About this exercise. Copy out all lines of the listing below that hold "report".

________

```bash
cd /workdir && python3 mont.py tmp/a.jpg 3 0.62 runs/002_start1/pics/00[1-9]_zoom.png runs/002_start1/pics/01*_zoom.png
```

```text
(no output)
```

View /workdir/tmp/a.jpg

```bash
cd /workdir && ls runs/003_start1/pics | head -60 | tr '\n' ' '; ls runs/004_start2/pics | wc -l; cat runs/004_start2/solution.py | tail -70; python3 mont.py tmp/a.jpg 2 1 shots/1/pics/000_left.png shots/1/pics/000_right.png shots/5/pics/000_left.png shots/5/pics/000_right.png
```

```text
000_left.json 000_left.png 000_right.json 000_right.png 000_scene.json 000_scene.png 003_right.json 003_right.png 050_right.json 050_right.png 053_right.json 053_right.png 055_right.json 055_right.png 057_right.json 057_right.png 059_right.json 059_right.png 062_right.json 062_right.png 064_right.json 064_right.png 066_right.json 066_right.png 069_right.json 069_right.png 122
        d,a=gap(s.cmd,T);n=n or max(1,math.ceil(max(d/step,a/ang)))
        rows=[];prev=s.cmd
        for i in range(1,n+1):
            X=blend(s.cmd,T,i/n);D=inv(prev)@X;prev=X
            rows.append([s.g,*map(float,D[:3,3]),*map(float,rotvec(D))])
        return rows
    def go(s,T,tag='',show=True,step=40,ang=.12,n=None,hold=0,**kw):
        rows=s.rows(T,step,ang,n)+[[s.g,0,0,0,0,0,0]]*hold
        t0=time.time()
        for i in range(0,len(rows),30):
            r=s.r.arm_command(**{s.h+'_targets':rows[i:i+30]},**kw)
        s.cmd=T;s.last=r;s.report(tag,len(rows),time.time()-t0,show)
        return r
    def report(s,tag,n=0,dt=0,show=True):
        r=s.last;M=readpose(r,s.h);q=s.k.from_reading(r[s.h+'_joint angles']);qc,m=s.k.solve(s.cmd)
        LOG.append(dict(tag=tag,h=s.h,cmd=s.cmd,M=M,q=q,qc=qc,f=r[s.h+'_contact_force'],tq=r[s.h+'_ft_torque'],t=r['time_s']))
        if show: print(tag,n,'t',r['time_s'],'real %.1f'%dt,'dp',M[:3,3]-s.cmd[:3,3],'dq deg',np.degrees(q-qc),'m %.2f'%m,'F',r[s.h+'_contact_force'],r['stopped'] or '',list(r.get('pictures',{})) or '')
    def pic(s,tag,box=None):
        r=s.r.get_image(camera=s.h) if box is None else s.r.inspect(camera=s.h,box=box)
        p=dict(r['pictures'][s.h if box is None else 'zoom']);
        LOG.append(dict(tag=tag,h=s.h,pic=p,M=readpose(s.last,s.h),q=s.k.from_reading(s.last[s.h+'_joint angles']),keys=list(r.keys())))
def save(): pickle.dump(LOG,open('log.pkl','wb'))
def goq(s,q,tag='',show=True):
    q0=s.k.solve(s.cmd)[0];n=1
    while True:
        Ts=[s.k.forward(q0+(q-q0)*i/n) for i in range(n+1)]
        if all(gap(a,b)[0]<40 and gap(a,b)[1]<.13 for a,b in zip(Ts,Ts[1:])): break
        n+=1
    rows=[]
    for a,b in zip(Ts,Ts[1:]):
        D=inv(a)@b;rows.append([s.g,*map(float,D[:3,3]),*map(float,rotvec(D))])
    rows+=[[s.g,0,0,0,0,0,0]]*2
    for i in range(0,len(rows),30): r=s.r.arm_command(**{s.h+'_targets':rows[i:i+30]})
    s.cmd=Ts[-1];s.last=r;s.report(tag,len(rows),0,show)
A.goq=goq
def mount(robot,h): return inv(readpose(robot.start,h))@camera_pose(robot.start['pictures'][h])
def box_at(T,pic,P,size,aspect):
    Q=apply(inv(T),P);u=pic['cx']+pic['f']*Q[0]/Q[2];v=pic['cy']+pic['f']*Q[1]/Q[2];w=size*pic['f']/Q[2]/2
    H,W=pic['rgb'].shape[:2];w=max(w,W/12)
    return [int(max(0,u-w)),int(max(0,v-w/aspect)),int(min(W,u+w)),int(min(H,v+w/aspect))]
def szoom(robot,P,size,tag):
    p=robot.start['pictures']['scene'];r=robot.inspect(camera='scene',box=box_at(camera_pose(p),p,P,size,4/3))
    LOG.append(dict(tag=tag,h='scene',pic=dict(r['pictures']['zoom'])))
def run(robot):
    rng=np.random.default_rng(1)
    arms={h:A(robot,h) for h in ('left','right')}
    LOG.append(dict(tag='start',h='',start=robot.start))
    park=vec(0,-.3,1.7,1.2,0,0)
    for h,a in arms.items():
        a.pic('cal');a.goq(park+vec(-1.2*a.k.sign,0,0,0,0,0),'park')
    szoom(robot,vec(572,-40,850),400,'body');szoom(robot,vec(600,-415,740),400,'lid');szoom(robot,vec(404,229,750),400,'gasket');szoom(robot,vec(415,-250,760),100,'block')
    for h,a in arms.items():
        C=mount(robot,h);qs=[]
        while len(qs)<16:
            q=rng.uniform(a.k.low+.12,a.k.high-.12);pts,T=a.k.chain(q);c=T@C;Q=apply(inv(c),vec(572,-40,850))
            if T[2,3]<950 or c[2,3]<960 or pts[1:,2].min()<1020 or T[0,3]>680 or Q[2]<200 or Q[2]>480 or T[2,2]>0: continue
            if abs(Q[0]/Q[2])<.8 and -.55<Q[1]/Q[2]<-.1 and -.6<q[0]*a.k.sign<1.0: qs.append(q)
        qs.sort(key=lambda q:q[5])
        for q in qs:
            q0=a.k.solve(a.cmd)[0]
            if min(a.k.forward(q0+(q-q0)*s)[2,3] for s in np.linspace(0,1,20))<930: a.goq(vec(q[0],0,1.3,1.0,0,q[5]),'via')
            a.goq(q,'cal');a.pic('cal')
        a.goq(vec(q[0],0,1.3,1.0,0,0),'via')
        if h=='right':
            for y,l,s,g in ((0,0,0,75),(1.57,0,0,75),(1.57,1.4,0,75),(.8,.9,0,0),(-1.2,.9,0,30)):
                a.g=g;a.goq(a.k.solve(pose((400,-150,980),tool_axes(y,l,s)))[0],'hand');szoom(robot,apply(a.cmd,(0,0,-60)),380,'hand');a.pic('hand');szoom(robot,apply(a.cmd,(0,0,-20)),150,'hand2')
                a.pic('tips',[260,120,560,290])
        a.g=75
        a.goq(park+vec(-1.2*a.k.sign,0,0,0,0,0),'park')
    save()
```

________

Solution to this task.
        s.cmd=T;s.last=r;s.report(tag,len(rows),time.time()-t0,show)
    def report(s,tag,n=0,dt=0,show=True):
    s.cmd=Ts[-1];s.last=r;s.report(tag,len(rows),0,show)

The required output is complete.